Almost all the translations in these two volumes were from originals which were in the free metres, and the metrical pattern of the originals had been adhered to. In The Development of Welsh Poetry most of the examples cited had been rendered into English prose. The next step was to attempt to translate poems in the strict metres, and the result was Dafydd ap Gwilym: fifty poems, which appeared as volume 48 of Y Cymmrodor in 1942. Of these 26 are by Bell, and 24 by his son David. The metre employed consists of lines of four stressed syllables rhyming in couplets, with variations in the number of unstressed syllables - a much more exacting pattern than that adopted by later translators. The style is 'poetic', often incorporating archaic expressions, which were justified by the occasional archaisms of the originals. The volume contains an introductory essay on the life and work of Dafydd ap Gwilym.
Bell's translation of Hanes Llenyddiaeth Gymraeg hyd 1900 by Thomas Parry , was another aspect of his attempt to bring Welsh literature to the notice of people not conversant with the language. He added some explanatory notes and an appendix of 120 pages dealing with twentieth-century literature. It was published in 1955 under the title A History of Welsh Literature.
In 1926 Bell had visited Egypt to collect papyri for the British Museum. His account of the journey was translated into Welsh by D. Tecwyn Lloyd and published in two volumes entitled Trwy Diroedd y Dwyrain (1946). He also wrote two books for children - Dewi a'r Blodyn Llo Mawr (1928) and Calon y Dywysoges (1929), translated by Olwen Roberts, the wife of J.E. Jones. In 1954 he published The Crisis of our Time and other papers, consisting of essays on the state of society, Welsh nationalism, the attitude of the Church in Wales towards Welsh culture, and his own religious experience as a convert from agnosticism to the Christian faith.

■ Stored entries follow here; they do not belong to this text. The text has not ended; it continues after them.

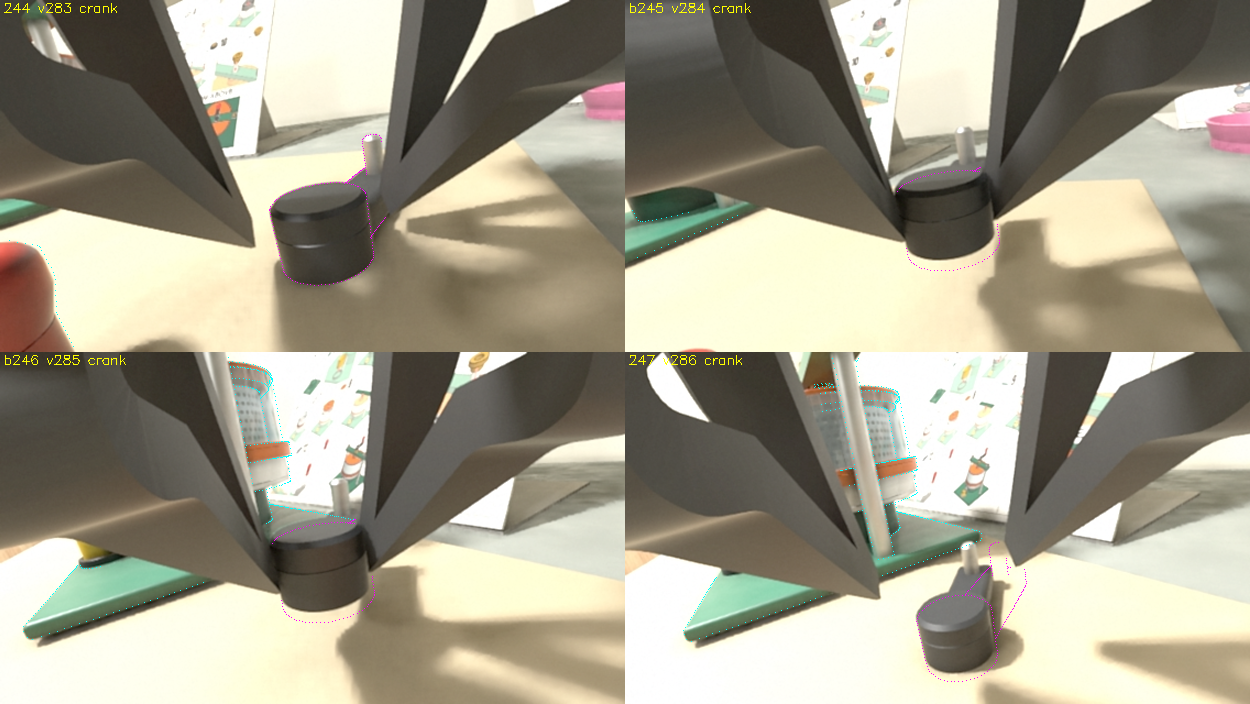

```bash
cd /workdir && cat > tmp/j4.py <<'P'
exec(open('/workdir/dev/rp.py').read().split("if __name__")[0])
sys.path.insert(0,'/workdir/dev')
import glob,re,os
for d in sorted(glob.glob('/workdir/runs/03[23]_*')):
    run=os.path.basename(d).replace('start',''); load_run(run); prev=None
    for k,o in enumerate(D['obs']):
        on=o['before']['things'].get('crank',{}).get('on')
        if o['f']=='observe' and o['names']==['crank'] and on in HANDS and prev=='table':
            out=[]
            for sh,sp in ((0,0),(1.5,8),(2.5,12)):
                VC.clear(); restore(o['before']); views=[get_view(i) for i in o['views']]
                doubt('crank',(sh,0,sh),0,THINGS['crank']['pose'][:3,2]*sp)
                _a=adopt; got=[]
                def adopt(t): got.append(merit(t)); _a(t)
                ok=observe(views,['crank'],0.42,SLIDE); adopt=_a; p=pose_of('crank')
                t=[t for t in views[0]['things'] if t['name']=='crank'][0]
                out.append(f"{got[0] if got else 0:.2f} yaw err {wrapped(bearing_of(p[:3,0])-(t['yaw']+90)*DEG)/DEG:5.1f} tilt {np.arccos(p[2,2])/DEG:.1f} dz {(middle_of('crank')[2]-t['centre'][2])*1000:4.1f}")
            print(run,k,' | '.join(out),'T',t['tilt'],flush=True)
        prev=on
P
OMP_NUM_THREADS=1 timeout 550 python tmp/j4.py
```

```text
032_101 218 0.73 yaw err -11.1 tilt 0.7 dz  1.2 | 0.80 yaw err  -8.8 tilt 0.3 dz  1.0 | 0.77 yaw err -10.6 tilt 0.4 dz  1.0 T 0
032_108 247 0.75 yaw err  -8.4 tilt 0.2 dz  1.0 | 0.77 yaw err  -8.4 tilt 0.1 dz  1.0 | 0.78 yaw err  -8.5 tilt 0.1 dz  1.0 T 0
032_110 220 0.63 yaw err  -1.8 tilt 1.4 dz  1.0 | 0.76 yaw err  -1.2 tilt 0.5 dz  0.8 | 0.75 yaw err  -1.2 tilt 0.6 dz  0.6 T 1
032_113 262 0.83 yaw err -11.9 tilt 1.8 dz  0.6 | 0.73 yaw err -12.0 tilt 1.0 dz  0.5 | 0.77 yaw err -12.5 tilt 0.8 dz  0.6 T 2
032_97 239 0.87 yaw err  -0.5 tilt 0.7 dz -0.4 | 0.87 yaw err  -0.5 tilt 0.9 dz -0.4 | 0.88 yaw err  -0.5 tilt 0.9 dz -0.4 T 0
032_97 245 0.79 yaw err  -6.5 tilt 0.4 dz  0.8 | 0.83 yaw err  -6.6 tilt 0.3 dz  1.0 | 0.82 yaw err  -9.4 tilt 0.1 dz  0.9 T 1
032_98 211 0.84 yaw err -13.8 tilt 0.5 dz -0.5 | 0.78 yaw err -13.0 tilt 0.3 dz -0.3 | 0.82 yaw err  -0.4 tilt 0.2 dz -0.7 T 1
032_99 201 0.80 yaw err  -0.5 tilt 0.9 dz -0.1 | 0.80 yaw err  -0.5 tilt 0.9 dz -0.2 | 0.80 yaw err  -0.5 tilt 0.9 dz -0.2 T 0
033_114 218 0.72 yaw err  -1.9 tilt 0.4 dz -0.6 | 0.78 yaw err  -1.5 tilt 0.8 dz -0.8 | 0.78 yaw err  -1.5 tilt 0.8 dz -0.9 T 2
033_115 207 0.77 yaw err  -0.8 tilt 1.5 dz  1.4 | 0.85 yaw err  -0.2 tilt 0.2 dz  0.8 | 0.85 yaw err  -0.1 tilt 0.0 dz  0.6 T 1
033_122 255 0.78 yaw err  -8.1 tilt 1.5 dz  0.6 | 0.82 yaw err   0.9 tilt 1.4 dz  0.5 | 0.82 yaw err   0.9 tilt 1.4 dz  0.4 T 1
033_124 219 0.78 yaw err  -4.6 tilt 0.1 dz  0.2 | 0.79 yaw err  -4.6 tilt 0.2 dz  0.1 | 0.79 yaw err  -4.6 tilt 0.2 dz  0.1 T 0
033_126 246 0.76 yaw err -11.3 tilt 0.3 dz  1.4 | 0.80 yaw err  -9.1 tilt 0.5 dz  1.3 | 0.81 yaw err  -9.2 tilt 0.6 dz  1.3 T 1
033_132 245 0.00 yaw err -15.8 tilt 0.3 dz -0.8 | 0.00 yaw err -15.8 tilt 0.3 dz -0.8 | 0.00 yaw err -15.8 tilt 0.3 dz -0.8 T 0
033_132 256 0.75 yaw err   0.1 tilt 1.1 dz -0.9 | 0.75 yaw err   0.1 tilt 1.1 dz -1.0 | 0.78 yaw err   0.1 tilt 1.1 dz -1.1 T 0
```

Bell was a man of great charm and courtesy, who retained his natural modesty in spite of his high status as a scholar and the honours bestowed upon him. His love of Wales was deep and sincere, and nothing gave him more pleasure than to have been awarded the medal of the Honourable Society of Cymmrodorion in 1946, and to have served as the Society's President, 1947-53. He died 22 January 1967.
He married Mabel Winifred Ayling in 1911. She died a week before him. They had three sons.